Ma siamo veramente itagliani ?
La parola ‘storia’ è fonte di molti equivoci. Ogni uomo comincia a capire sin dalla più tenera età che c’è un mondo di altri uomini, in mancanza dei quali la sua vita sarebbe impossibile. Se nasce fortunato, intorno a lui ci sono la madre, il padre, la nonna, a volte dei fratelli o sorelle maggiori, uno zio, una zia, degli altri adulti.
Appena fa i primi passi, si rende conto che intorno ci sono degli altri esseri viventi, che non sono propriamente esseri umani, e tuttavia sono legati alla famiglia: il cane, il gatto, le galline, l’asino, la capra, l’albero di fichi, il vaso coi garofani. E poi anche altre entità viventi, necessarie alla sua esistenza, e però non domestiche, non appropriabili, non subalterne: il mare, il sole, la luna, il campanile del paese, il corso, il supermarket, i lampioni, il bar, le barca tirate a riva, il sedile di pietra sul lungomare.
Il piccolo imparerà dai genitori che la nonna è la madre di uno di loro e che il nonno Pasquale Neri è il padre del padre, il quale nonno è a sua volta figlio dell’avo Achille Neri, che dorme per sempre al cimitero. Lì, nel luogo dove il nonno esiste solo come ricordo, ci sono altri nonni, i nonni dei nonni di tutti i bambini del paese.
Il bambino capirà che gli uomini vivi discendono da uomini morti e che i beni più importanti di cui dispongono gli uomini vivi, il più delle volte sono stati a loro lasciati da uomini morti.
Questo sapere si chiama storia. La storia è un racconto, a volte scritto a volte orale.
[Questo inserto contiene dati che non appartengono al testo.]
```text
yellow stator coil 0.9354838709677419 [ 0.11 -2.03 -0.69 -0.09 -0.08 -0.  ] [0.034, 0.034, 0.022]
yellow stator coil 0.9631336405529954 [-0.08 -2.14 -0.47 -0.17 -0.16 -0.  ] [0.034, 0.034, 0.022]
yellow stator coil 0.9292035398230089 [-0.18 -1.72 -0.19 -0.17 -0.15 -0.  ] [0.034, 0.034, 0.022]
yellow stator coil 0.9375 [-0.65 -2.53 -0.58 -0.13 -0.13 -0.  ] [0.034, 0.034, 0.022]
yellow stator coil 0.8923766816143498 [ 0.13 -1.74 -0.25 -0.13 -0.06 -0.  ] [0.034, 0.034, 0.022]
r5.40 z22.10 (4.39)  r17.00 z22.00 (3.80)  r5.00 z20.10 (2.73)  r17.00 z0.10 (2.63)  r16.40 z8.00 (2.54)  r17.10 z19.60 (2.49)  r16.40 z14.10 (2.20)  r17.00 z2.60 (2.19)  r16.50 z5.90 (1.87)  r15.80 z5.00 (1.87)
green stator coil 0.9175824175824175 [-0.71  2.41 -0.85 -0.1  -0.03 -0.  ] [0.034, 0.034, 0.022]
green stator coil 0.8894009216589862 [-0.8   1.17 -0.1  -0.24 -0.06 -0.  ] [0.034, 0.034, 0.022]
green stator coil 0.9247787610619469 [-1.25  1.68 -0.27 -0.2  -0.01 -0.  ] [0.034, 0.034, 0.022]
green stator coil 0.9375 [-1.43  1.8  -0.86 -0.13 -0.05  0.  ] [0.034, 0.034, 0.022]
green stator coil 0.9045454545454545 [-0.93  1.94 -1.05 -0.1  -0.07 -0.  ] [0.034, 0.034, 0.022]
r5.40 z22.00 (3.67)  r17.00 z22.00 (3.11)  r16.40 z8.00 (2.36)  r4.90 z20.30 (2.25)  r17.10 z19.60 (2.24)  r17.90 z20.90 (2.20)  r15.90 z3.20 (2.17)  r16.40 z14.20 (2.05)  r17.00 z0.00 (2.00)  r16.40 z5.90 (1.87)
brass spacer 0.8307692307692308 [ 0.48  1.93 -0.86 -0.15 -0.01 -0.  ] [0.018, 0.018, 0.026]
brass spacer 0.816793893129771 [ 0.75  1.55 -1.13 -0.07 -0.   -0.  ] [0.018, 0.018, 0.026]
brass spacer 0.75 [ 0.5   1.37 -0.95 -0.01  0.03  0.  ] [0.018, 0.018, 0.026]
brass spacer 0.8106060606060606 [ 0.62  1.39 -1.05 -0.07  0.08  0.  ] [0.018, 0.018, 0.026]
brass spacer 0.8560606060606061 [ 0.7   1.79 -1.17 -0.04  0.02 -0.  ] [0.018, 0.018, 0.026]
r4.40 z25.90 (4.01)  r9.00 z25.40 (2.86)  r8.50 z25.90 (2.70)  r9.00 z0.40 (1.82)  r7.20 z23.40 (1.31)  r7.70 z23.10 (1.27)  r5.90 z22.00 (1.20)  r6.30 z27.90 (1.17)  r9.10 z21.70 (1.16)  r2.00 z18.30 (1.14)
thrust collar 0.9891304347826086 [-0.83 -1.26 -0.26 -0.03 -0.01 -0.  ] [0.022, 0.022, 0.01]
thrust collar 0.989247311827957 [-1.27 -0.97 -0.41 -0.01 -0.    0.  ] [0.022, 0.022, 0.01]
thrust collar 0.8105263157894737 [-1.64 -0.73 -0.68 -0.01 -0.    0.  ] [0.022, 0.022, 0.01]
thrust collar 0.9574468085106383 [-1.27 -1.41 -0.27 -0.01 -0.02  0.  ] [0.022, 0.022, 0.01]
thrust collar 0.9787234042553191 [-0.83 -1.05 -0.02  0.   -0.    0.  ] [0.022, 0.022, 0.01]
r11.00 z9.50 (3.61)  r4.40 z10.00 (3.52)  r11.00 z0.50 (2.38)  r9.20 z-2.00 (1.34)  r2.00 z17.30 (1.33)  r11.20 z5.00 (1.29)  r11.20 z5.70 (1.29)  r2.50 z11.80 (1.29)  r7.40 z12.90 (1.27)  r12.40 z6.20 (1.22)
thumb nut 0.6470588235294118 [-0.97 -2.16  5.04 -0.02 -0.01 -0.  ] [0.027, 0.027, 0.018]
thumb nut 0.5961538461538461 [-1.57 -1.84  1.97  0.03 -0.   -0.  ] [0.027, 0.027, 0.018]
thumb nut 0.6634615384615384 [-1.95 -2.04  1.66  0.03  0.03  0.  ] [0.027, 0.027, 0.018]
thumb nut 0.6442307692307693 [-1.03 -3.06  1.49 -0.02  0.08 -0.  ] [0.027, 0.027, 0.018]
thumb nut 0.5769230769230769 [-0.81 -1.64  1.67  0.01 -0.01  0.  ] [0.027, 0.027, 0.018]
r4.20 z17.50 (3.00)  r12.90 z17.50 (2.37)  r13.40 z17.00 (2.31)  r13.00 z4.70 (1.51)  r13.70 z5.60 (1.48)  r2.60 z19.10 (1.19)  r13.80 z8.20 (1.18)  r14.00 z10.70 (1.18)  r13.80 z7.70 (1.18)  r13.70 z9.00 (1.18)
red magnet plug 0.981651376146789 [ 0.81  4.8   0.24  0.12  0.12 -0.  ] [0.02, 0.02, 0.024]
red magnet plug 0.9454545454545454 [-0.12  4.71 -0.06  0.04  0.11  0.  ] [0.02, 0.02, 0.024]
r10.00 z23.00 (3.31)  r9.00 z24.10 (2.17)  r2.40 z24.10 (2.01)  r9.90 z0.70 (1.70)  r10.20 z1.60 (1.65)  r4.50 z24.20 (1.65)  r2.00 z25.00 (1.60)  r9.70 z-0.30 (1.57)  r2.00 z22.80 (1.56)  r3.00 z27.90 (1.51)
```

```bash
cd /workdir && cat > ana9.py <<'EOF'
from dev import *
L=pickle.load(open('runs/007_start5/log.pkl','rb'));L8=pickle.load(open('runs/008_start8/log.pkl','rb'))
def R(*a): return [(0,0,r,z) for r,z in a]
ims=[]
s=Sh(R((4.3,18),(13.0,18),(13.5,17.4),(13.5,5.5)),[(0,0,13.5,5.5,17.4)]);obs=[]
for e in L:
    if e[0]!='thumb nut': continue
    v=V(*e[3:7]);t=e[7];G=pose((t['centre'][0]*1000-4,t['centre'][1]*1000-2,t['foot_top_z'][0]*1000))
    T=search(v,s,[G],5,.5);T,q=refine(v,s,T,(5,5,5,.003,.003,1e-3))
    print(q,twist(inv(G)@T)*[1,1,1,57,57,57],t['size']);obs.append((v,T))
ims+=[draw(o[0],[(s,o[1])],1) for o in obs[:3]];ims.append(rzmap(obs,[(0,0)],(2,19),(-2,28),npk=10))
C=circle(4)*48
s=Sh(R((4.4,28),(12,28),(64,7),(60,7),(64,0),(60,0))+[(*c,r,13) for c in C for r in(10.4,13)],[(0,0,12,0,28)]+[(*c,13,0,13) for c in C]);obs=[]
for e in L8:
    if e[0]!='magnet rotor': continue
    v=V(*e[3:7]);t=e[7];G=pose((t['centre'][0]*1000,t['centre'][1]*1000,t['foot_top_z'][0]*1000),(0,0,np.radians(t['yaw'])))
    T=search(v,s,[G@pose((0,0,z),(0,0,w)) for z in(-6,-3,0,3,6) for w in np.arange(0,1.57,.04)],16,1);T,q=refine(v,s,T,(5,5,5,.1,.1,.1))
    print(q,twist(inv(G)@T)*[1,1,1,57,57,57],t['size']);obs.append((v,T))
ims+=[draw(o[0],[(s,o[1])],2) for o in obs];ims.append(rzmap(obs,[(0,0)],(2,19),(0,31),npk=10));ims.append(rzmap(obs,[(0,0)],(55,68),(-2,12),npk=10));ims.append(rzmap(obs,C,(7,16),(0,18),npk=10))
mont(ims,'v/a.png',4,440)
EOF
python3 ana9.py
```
Alquanto spesso bugiardo, quantomeno unilaterale.
Una storia che il bambino Mimmino Neri impara, è questa: “La nostra casa fu costruita dal padre di tuo bisnonno, che si chiamava Achille, nel 1875. La moglie era ricca e la casa fu costruita con i suoi soldi.”.
Storia per il bambino Franchino Verde. “La nostra casa la costruì il nonno Achille Neri, dietro la casa dei Neri. Noi ci chiamiamo Verdi perché il nonno era già sposato e non poté mai portare in chiesa la nonna Immacolata, dalla quale ebbe otto figli sani e belli. Tutto il contrario dei figli Neri che sono brutti e tisici”.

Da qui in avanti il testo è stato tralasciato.